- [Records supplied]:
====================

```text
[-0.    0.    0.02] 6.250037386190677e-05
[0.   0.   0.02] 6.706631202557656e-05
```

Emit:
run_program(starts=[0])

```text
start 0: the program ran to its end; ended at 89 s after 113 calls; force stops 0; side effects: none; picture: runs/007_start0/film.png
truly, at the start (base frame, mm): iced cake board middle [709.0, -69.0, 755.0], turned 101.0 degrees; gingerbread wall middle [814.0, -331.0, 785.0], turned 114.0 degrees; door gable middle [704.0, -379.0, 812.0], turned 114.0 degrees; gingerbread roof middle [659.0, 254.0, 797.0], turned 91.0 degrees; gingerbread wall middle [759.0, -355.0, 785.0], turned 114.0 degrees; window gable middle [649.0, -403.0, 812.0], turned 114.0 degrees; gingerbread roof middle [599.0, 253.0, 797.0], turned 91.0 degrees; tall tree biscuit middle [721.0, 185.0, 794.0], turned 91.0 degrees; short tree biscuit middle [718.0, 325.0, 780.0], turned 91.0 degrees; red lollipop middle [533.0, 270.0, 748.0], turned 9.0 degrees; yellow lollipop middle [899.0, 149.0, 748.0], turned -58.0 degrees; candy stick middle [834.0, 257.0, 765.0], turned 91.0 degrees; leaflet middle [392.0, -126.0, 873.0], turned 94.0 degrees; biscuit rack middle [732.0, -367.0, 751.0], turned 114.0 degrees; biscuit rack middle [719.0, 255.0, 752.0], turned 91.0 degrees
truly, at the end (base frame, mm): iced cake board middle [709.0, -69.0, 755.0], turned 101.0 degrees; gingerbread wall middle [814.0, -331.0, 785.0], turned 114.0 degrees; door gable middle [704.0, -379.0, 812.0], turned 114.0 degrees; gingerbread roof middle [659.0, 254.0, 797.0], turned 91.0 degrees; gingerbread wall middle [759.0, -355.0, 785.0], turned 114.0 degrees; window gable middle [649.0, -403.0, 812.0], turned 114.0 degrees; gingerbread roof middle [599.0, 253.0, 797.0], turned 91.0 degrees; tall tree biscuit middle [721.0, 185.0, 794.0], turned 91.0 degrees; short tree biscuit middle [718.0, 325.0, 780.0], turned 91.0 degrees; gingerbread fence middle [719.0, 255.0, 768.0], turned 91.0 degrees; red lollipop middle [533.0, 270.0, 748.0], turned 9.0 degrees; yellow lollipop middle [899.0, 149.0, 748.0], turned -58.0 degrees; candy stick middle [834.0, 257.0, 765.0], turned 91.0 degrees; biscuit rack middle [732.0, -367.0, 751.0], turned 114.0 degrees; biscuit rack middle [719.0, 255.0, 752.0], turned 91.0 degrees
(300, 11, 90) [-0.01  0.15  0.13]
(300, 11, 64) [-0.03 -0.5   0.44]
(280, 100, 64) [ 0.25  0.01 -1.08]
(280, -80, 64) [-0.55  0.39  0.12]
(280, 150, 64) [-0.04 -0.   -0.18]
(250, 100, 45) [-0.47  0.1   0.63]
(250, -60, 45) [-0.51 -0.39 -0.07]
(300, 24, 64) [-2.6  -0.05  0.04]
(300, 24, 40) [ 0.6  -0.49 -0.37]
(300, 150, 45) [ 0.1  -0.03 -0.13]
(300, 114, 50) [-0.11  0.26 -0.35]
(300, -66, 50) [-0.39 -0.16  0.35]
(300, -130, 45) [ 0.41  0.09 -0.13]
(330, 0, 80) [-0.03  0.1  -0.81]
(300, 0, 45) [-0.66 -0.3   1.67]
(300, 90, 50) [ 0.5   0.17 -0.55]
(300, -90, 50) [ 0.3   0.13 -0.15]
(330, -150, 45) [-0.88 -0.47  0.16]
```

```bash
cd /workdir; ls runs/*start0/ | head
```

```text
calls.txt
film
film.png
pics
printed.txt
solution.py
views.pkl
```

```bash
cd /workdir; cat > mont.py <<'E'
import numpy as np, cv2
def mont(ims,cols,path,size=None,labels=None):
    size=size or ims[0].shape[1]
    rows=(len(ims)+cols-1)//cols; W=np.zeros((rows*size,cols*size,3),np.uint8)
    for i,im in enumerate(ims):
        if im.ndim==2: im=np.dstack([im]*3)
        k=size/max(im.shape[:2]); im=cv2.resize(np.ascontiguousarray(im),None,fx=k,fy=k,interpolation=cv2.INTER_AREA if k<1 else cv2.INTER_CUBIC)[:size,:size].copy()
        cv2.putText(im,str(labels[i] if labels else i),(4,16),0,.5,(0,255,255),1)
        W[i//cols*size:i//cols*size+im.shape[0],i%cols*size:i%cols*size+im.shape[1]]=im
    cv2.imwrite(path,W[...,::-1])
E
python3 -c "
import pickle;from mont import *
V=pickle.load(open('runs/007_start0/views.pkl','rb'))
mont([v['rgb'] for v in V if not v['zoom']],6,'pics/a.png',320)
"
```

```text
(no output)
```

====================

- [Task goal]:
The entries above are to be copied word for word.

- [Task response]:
```text
[-0.    0.    0.02] 6.250037386190677e-05
[0.   0.   0.02] 6.706631202557656e-05
```

Emit:
run_program(starts=[0])

```text
start 0: the program ran to its end; ended at 89 s after 113 calls; force stops 0; side effects: none; picture: runs/007_start0/film.png
truly, at the start (base frame, mm): iced cake board middle [709.0, -69.0, 755.0], turned 101.0 degrees; gingerbread wall middle [814.0, -331.0, 785.0], turned 114.0 degrees; door gable middle [704.0, -379.0, 812.0], turned 114.0 degrees; gingerbread roof middle [659.0, 254.0, 797.0], turned 91.0 degrees; gingerbread wall middle [759.0, -355.0, 785.0], turned 114.0 degrees; window gable middle [649.0, -403.0, 812.0], turned 114.0 degrees; gingerbread roof middle [599.0, 253.0, 797.0], turned 91.0 degrees; tall tree biscuit middle [721.0, 185.0, 794.0], turned 91.0 degrees; short tree biscuit middle [718.0, 325.0, 780.0], turned 91.0 degrees; red lollipop middle [533.0, 270.0, 748.0], turned 9.0 degrees; yellow lollipop middle [899.0, 149.0, 748.0], turned -58.0 degrees; candy stick middle [834.0, 257.0, 765.0], turned 91.0 degrees; leaflet middle [392.0, -126.0, 873.0], turned 94.0 degrees; biscuit rack middle [732.0, -367.0, 751.0], turned 114.0 degrees; biscuit rack middle [719.0, 255.0, 752.0], turned 91.0 degrees
truly, at the end (base frame, mm): iced cake board middle [709.0, -69.0, 755.0], turned 101.0 degrees; gingerbread wall middle [814.0, -331.0, 785.0], turned 114.0 degrees; door gable middle [704.0, -379.0, 812.0], turned 114.0 degrees; gingerbread roof middle [659.0, 254.0, 797.0], turned 91.0 degrees; gingerbread wall middle [759.0, -355.0, 785.0], turned 114.0 degrees; window gable middle [649.0, -403.0, 812.0], turned 114.0 degrees; gingerbread roof middle [599.0, 253.0, 797.0], turned 91.0 degrees; tall tree biscuit middle [721.0, 185.0, 794.0], turned 91.0 degrees; short tree biscuit middle [718.0, 325.0, 780.0], turned 91.0 degrees; gingerbread fence middle [719.0, 255.0, 768.0], turned 91.0 degrees; red lollipop middle [533.0, 270.0, 748.0], turned 9.0 degrees; yellow lollipop middle [899.0, 149.0, 748.0], turned -58.0 degrees; candy stick middle [834.0, 257.0, 765.0], turned 91.0 degrees; biscuit rack middle [732.0, -367.0, 751.0], turned 114.0 degrees; biscuit rack middle [719.0, 255.0, 752.0], turned 91.0 degrees
(300, 11, 90) [-0.01  0.15  0.13]
(300, 11, 64) [-0.03 -0.5   0.44]
(280, 100, 64) [ 0.25  0.01 -1.08]
(280, -80, 64) [-0.55  0.39  0.12]
(280, 150, 64) [-0.04 -0.   -0.18]
(250, 100, 45) [-0.47  0.1   0.63]
(250, -60, 45) [-0.51 -0.39 -0.07]
(300, 24, 64) [-2.6  -0.05  0.04]
(300, 24, 40) [ 0.6  -0.49 -0.37]
(300, 150, 45) [ 0.1  -0.03 -0.13]
(300, 114, 50) [-0.11  0.26 -0.35]
(300, -66, 50) [-0.39 -0.16  0.35]
(300, -130, 45) [ 0.41  0.09 -0.13]
(330, 0, 80) [-0.03  0.1  -0.81]
(300, 0, 45) [-0.66 -0.3   1.67]
(300, 90, 50) [ 0.5   0.17 -0.55]
(300, -90, 50) [ 0.3   0.13 -0.15]
(330, -150, 45) [-0.88 -0.47  0.16]
```

```bash
cd /workdir; ls runs/*start0/ | head
```

```text
calls.txt
film
film.png
pics
printed.txt
solution.py
views.pkl
```

```bash
cd /workdir; cat > mont.py <<'E'
import numpy as np, cv2
def mont(ims,cols,path,size=None,labels=None):
    size=size or ims[0].shape[1]
    rows=(len(ims)+cols-1)//cols; W=np.zeros((rows*size,cols*size,3),np.uint8)
    for i,im in enumerate(ims):
        if im.ndim==2: im=np.dstack([im]*3)
        k=size/max(im.shape[:2]); im=cv2.resize(np.ascontiguousarray(im),None,fx=k,fy=k,interpolation=cv2.INTER_AREA if k<1 else cv2.INTER_CUBIC)[:size,:size].copy()
        cv2.putText(im,str(labels[i] if labels else i),(4,16),0,.5,(0,255,255),1)
        W[i//cols*size:i//cols*size+im.shape[0],i%cols*size:i%cols*size+im.shape[1]]=im
    cv2.imwrite(path,W[...,::-1])
E
python3 -c "
import pickle;from mont import *
V=pickle.load(open('runs/007_start0/views.pkl','rb'))
mont([v['rgb'] for v in V if not v['zoom']],6,'pics/a.png',320)
"
```

```text
(no output)
```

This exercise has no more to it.